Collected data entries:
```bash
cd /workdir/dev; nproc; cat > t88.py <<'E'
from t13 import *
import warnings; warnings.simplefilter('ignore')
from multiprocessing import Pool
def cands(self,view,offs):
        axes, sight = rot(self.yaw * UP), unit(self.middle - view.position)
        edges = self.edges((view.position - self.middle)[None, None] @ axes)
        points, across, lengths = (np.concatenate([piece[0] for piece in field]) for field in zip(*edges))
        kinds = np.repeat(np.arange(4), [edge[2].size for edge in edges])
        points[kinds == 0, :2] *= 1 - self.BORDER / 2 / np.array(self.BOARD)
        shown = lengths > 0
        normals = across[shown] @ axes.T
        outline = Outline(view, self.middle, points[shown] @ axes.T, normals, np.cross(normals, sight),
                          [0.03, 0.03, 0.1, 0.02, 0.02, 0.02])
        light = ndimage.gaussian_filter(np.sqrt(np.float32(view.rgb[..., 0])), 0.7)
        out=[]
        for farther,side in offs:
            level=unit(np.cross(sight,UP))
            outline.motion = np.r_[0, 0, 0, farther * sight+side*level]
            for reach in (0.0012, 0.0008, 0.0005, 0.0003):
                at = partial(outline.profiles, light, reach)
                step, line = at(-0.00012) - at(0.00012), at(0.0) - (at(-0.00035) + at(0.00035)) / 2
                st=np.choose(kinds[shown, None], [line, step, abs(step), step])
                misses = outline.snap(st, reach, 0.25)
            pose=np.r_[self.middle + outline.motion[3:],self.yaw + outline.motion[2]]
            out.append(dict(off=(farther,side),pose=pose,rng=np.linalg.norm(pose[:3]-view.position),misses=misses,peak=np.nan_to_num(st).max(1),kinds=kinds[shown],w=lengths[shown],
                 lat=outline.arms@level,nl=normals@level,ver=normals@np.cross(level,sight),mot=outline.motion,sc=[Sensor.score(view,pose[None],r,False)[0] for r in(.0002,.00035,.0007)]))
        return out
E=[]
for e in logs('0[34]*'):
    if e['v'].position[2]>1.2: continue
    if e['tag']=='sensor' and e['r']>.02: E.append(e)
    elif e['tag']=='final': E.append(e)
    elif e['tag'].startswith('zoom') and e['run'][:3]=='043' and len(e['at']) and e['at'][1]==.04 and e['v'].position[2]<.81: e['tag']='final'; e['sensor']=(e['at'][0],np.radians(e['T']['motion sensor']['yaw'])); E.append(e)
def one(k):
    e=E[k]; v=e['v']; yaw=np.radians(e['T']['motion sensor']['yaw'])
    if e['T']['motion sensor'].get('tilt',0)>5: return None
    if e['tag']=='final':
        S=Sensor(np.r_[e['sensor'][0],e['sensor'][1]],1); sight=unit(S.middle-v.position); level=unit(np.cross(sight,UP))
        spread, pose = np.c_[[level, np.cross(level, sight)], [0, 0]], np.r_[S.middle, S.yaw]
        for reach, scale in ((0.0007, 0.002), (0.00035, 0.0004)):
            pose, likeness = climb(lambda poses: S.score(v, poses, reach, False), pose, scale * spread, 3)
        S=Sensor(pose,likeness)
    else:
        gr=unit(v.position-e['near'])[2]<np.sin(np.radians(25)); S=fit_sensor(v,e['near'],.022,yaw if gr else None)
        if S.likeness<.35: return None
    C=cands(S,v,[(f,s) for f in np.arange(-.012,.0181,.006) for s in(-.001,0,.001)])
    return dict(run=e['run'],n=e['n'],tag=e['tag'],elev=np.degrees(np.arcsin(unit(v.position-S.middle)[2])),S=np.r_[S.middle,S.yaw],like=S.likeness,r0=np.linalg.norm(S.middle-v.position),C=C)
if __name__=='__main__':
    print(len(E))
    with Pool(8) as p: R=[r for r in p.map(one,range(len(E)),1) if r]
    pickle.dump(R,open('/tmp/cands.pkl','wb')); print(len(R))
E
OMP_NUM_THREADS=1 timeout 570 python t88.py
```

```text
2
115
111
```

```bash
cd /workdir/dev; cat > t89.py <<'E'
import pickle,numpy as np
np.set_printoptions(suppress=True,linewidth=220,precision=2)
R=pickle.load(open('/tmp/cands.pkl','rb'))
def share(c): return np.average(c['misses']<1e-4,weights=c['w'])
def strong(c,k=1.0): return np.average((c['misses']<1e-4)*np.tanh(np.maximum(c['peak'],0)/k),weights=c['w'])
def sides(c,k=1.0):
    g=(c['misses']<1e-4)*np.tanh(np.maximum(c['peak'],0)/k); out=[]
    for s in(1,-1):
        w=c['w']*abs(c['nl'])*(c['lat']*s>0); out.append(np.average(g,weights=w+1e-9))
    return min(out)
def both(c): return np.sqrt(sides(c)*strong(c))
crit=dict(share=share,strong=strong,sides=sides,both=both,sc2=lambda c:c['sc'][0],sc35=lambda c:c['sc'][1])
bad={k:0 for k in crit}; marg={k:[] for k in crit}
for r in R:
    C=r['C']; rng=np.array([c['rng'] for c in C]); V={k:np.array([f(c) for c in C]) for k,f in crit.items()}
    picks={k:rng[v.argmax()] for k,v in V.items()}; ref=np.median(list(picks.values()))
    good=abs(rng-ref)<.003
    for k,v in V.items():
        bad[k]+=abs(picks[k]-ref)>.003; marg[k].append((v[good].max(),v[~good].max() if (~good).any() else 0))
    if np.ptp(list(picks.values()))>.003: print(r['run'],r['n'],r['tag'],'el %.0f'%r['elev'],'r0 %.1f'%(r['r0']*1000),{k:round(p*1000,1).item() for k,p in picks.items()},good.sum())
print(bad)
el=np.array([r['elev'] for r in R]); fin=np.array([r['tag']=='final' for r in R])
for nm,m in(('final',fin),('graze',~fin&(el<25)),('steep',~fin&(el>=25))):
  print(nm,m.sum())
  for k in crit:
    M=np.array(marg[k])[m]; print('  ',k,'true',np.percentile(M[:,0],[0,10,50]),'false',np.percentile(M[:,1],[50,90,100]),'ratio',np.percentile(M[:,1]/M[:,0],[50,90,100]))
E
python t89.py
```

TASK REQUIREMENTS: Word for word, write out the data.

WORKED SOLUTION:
```bash
cd /workdir/dev; nproc; cat > t88.py <<'E'
from t13 import *
import warnings; warnings.simplefilter('ignore')
from multiprocessing import Pool
def cands(self,view,offs):
        axes, sight = rot(self.yaw * UP), unit(self.middle - view.position)
        edges = self.edges((view.position - self.middle)[None, None] @ axes)
        points, across, lengths = (np.concatenate([piece[0] for piece in field]) for field in zip(*edges))
        kinds = np.repeat(np.arange(4), [edge[2].size for edge in edges])
        points[kinds == 0, :2] *= 1 - self.BORDER / 2 / np.array(self.BOARD)
        shown = lengths > 0
        normals = across[shown] @ axes.T
        outline = Outline(view, self.middle, points[shown] @ axes.T, normals, np.cross(normals, sight),
                          [0.03, 0.03, 0.1, 0.02, 0.02, 0.02])
        light = ndimage.gaussian_filter(np.sqrt(np.float32(view.rgb[..., 0])), 0.7)
        out=[]
        for farther,side in offs:
            level=unit(np.cross(sight,UP))
            outline.motion = np.r_[0, 0, 0, farther * sight+side*level]
            for reach in (0.0012, 0.0008, 0.0005, 0.0003):
                at = partial(outline.profiles, light, reach)
                step, line = at(-0.00012) - at(0.00012), at(0.0) - (at(-0.00035) + at(0.00035)) / 2
                st=np.choose(kinds[shown, None], [line, step, abs(step), step])
                misses = outline.snap(st, reach, 0.25)
            pose=np.r_[self.middle + outline.motion[3:],self.yaw + outline.motion[2]]
            out.append(dict(off=(farther,side),pose=pose,rng=np.linalg.norm(pose[:3]-view.position),misses=misses,peak=np.nan_to_num(st).max(1),kinds=kinds[shown],w=lengths[shown],
                 lat=outline.arms@level,nl=normals@level,ver=normals@np.cross(level,sight),mot=outline.motion,sc=[Sensor.score(view,pose[None],r,False)[0] for r in(.0002,.00035,.0007)]))
        return out
E=[]
for e in logs('0[34]*'):
    if e['v'].position[2]>1.2: continue
    if e['tag']=='sensor' and e['r']>.02: E.append(e)
    elif e['tag']=='final': E.append(e)
    elif e['tag'].startswith('zoom') and e['run'][:3]=='043' and len(e['at']) and e['at'][1]==.04 and e['v'].position[2]<.81: e['tag']='final'; e['sensor']=(e['at'][0],np.radians(e['T']['motion sensor']['yaw'])); E.append(e)
def one(k):
    e=E[k]; v=e['v']; yaw=np.radians(e['T']['motion sensor']['yaw'])
    if e['T']['motion sensor'].get('tilt',0)>5: return None
    if e['tag']=='final':
        S=Sensor(np.r_[e['sensor'][0],e['sensor'][1]],1); sight=unit(S.middle-v.position); level=unit(np.cross(sight,UP))
        spread, pose = np.c_[[level, np.cross(level, sight)], [0, 0]], np.r_[S.middle, S.yaw]
        for reach, scale in ((0.0007, 0.002), (0.00035, 0.0004)):
            pose, likeness = climb(lambda poses: S.score(v, poses, reach, False), pose, scale * spread, 3)
        S=Sensor(pose,likeness)
    else:
        gr=unit(v.position-e['near'])[2]<np.sin(np.radians(25)); S=fit_sensor(v,e['near'],.022,yaw if gr else None)
        if S.likeness<.35: return None
    C=cands(S,v,[(f,s) for f in np.arange(-.012,.0181,.006) for s in(-.001,0,.001)])
    return dict(run=e['run'],n=e['n'],tag=e['tag'],elev=np.degrees(np.arcsin(unit(v.position-S.middle)[2])),S=np.r_[S.middle,S.yaw],like=S.likeness,r0=np.linalg.norm(S.middle-v.position),C=C)
if __name__=='__main__':
    print(len(E))
    with Pool(8) as p: R=[r for r in p.map(one,range(len(E)),1) if r]
    pickle.dump(R,open('/tmp/cands.pkl','wb')); print(len(R))
E
OMP_NUM_THREADS=1 timeout 570 python t88.py
```

```text
2
115
111
```

```bash
cd /workdir/dev; cat > t89.py <<'E'
import pickle,numpy as np
np.set_printoptions(suppress=True,linewidth=220,precision=2)
R=pickle.load(open('/tmp/cands.pkl','rb'))
def share(c): return np.average(c['misses']<1e-4,weights=c['w'])
def strong(c,k=1.0): return np.average((c['misses']<1e-4)*np.tanh(np.maximum(c['peak'],0)/k),weights=c['w'])
def sides(c,k=1.0):
    g=(c['misses']<1e-4)*np.tanh(np.maximum(c['peak'],0)/k); out=[]
    for s in(1,-1):
        w=c['w']*abs(c['nl'])*(c['lat']*s>0); out.append(np.average(g,weights=w+1e-9))
    return min(out)
def both(c): return np.sqrt(sides(c)*strong(c))
crit=dict(share=share,strong=strong,sides=sides,both=both,sc2=lambda c:c['sc'][0],sc35=lambda c:c['sc'][1])
bad={k:0 for k in crit}; marg={k:[] for k in crit}
for r in R:
    C=r['C']; rng=np.array([c['rng'] for c in C]); V={k:np.array([f(c) for c in C]) for k,f in crit.items()}
    picks={k:rng[v.argmax()] for k,v in V.items()}; ref=np.median(list(picks.values()))
    good=abs(rng-ref)<.003
    for k,v in V.items():
        bad[k]+=abs(picks[k]-ref)>.003; marg[k].append((v[good].max(),v[~good].max() if (~good).any() else 0))
    if np.ptp(list(picks.values()))>.003: print(r['run'],r['n'],r['tag'],'el %.0f'%r['elev'],'r0 %.1f'%(r['r0']*1000),{k:round(p*1000,1).item() for k,p in picks.items()},good.sum())
print(bad)
el=np.array([r['elev'] for r in R]); fin=np.array([r['tag']=='final' for r in R])
for nm,m in(('final',fin),('graze',~fin&(el<25)),('steep',~fin&(el>=25))):
  print(nm,m.sum())
  for k in crit:
    M=np.array(marg[k])[m]; print('  ',k,'true',np.percentile(M[:,0],[0,10,50]),'false',np.percentile(M[:,1],[50,90,100]),'ratio',np.percentile(M[:,1]/M[:,0],[50,90,100]))
E
python t89.py
```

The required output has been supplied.